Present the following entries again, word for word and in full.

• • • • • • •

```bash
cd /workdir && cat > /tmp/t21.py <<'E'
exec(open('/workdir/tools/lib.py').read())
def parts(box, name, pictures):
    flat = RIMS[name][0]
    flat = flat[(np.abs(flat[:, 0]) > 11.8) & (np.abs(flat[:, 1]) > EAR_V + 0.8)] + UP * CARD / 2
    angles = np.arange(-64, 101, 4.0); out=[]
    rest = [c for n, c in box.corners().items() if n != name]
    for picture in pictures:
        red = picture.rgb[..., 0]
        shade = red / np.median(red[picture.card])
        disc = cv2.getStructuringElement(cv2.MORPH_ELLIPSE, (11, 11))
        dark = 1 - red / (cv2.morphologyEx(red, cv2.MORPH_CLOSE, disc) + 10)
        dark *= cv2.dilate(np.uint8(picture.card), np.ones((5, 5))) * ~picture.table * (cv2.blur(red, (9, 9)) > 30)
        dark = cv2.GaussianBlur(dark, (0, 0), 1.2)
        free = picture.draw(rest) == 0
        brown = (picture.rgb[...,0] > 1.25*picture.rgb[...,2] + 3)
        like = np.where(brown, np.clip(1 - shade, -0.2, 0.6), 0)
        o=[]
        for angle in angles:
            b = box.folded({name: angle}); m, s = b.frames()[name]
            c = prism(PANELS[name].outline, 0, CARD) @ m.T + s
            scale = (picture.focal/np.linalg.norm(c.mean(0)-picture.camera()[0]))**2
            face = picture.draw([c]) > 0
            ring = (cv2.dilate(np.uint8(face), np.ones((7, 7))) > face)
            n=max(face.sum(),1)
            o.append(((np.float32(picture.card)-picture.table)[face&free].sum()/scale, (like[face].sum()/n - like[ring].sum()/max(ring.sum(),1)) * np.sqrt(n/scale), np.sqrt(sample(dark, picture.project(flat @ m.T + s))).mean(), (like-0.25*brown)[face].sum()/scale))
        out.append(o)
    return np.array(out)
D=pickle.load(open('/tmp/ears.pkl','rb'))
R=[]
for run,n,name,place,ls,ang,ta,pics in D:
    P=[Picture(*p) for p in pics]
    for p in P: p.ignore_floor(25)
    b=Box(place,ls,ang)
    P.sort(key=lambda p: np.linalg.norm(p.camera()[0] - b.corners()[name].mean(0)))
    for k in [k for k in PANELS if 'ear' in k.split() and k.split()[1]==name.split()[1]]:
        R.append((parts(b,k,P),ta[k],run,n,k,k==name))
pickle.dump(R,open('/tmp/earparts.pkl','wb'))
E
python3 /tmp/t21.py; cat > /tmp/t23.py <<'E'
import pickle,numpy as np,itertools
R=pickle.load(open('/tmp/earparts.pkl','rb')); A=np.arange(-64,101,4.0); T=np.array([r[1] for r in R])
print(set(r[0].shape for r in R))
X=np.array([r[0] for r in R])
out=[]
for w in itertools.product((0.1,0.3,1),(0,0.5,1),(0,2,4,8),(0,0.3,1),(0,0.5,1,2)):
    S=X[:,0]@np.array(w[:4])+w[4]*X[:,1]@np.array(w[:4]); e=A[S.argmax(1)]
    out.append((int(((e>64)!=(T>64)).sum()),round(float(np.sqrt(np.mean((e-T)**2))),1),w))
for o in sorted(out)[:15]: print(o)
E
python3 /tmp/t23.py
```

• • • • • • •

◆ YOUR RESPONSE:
```bash
cd /workdir && cat > /tmp/t21.py <<'E'
exec(open('/workdir/tools/lib.py').read())
def parts(box, name, pictures):
    flat = RIMS[name][0]
    flat = flat[(np.abs(flat[:, 0]) > 11.8) & (np.abs(flat[:, 1]) > EAR_V + 0.8)] + UP * CARD / 2
    angles = np.arange(-64, 101, 4.0); out=[]
    rest = [c for n, c in box.corners().items() if n != name]
    for picture in pictures:
        red = picture.rgb[..., 0]
        shade = red / np.median(red[picture.card])
        disc = cv2.getStructuringElement(cv2.MORPH_ELLIPSE, (11, 11))
        dark = 1 - red / (cv2.morphologyEx(red, cv2.MORPH_CLOSE, disc) + 10)
        dark *= cv2.dilate(np.uint8(picture.card), np.ones((5, 5))) * ~picture.table * (cv2.blur(red, (9, 9)) > 30)
        dark = cv2.GaussianBlur(dark, (0, 0), 1.2)
        free = picture.draw(rest) == 0
        brown = (picture.rgb[...,0] > 1.25*picture.rgb[...,2] + 3)
        like = np.where(brown, np.clip(1 - shade, -0.2, 0.6), 0)
        o=[]
        for angle in angles:
            b = box.folded({name: angle}); m, s = b.frames()[name]
            c = prism(PANELS[name].outline, 0, CARD) @ m.T + s
            scale = (picture.focal/np.linalg.norm(c.mean(0)-picture.camera()[0]))**2
            face = picture.draw([c]) > 0
            ring = (cv2.dilate(np.uint8(face), np.ones((7, 7))) > face)
            n=max(face.sum(),1)
            o.append(((np.float32(picture.card)-picture.table)[face&free].sum()/scale, (like[face].sum()/n - like[ring].sum()/max(ring.sum(),1)) * np.sqrt(n/scale), np.sqrt(sample(dark, picture.project(flat @ m.T + s))).mean(), (like-0.25*brown)[face].sum()/scale))
        out.append(o)
    return np.array(out)
D=pickle.load(open('/tmp/ears.pkl','rb'))
R=[]
for run,n,name,place,ls,ang,ta,pics in D:
    P=[Picture(*p) for p in pics]
    for p in P: p.ignore_floor(25)
    b=Box(place,ls,ang)
    P.sort(key=lambda p: np.linalg.norm(p.camera()[0] - b.corners()[name].mean(0)))
    for k in [k for k in PANELS if 'ear' in k.split() and k.split()[1]==name.split()[1]]:
        R.append((parts(b,k,P),ta[k],run,n,k,k==name))
pickle.dump(R,open('/tmp/earparts.pkl','wb'))
E
python3 /tmp/t21.py; cat > /tmp/t23.py <<'E'
import pickle,numpy as np,itertools
R=pickle.load(open('/tmp/earparts.pkl','rb')); A=np.arange(-64,101,4.0); T=np.array([r[1] for r in R])
print(set(r[0].shape for r in R))
X=np.array([r[0] for r in R])
out=[]
for w in itertools.product((0.1,0.3,1),(0,0.5,1),(0,2,4,8),(0,0.3,1),(0,0.5,1,2)):
    S=X[:,0]@np.array(w[:4])+w[4]*X[:,1]@np.array(w[:4]); e=A[S.argmax(1)]
    out.append((int(((e>64)!=(T>64)).sum()),round(float(np.sqrt(np.mean((e-T)**2))),1),w))
for o in sorted(out)[:15]: print(o)
E
python3 /tmp/t23.py
```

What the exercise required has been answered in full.